IN RECENT weeks Turkish politics has looked like a TV soap, you’d never know who would be in which party the following day.
The Prime Minister, Bulent Ecevit, is coming under strong pressure to resign. His Democratic Left Party (DSP) lost 46 MPs out of 128 in just five days with nine more forming an internal opposition group. This makes the far-right Nationalist Movement Party (MHP) the biggest party in the ruling coalition.
Turkey’s Parliament is being recalled for 1 September, paving the way for early elections. According to opinion polls, Tayyip Erdogan’s Islamist Justice and Development Party would become the largest party. The last time a pro-Islamic party was in government the military ousted them.
According to the capitalist press this crisis is mainly caused by the illness of Ecevit and the role of his wife as the real leader of the country and the DSP. However, the main reason for this crisis is the turbulent economic situation in the country.
Turkey was one of those countries, together with Argentina, which was very hard hit by an economic slump in 2001.
And with rampant inflation, this slump has led to serious social problems in Turkish society. Typically, four or five "well paid" workers have to share houses because they cannot pay the rent for a house of their own.
The establishment parties are seen as being responsible for the crisis. They meekly follow the orders given by the World Bank and the International Monetary Fund (IMF). According to Turkish economists the country needs to realise at least $4 billion-$5 billion from privatisations. The country furthermore has a huge outstanding foreign debt.
The government today is only following what’s being decided by the IMF which is not in the interests of a majority of the people, but only that of the big banks and multinationals. Ordinary people are becoming more and more alienated from the government and traditional parties. This even led to a warning issued by the investment bank Credit Suisse First Boston: "Given the dramatically negative picture that emerged from the most recent opinion polls, it seems likely that the post-election make-up of parliament will be a mess that will rule out tidy market-friendly coalitions and fiscal prudence."

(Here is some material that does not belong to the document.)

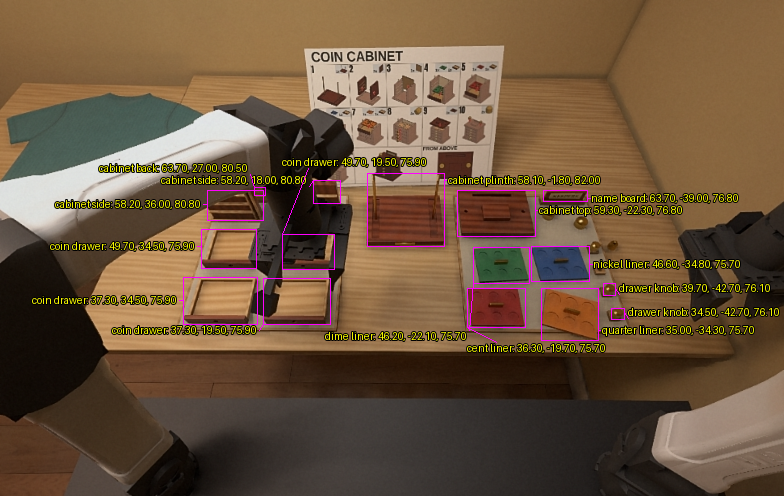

That is probably why the capitalists are now counting on the new party of former minister Isma•l Cem. This party is promoted as an alternative for the DSP, as it is clear that Cem’s party is pro-European Union (EU), pro-IMF, pro-privatisations, etc. It was these capitalist policies, imposed by ministers like Cem, that led to the present crisis.
Turkey has always been a key ally for US-imperialism but an unstable situation in Turkey makes a military intervention in Iraq more difficult.
The recent developments in Turkey clearly show the bankruptcy of the capitalist parties. The far-right MHP tries to present itself as different by opposing the EU. This could bring this party temporarily in a stronger position, with its strong position mainly caused by the weakness of the other parties. The racist MHP however has no solutions for the working class.
The working class will have to play a central role in fighting the bankrupt capitalist system in Turkey. They cannot trust the established politicians but will have to build their own political voice in the form of a new mass workers’ party, which could be formed through the fights against the consequences of the economic crisis. Such a party wouldn’t accept the orders of the IMF but would organise a planned economy in the interest of a majority of the people.
As Turkish history has shown, building a genuine mass workers’ party able to take power is not an abstract issue but a necessity to avoid situations like the bloody military regime following the defeats after the workers’ movements in the 1970s.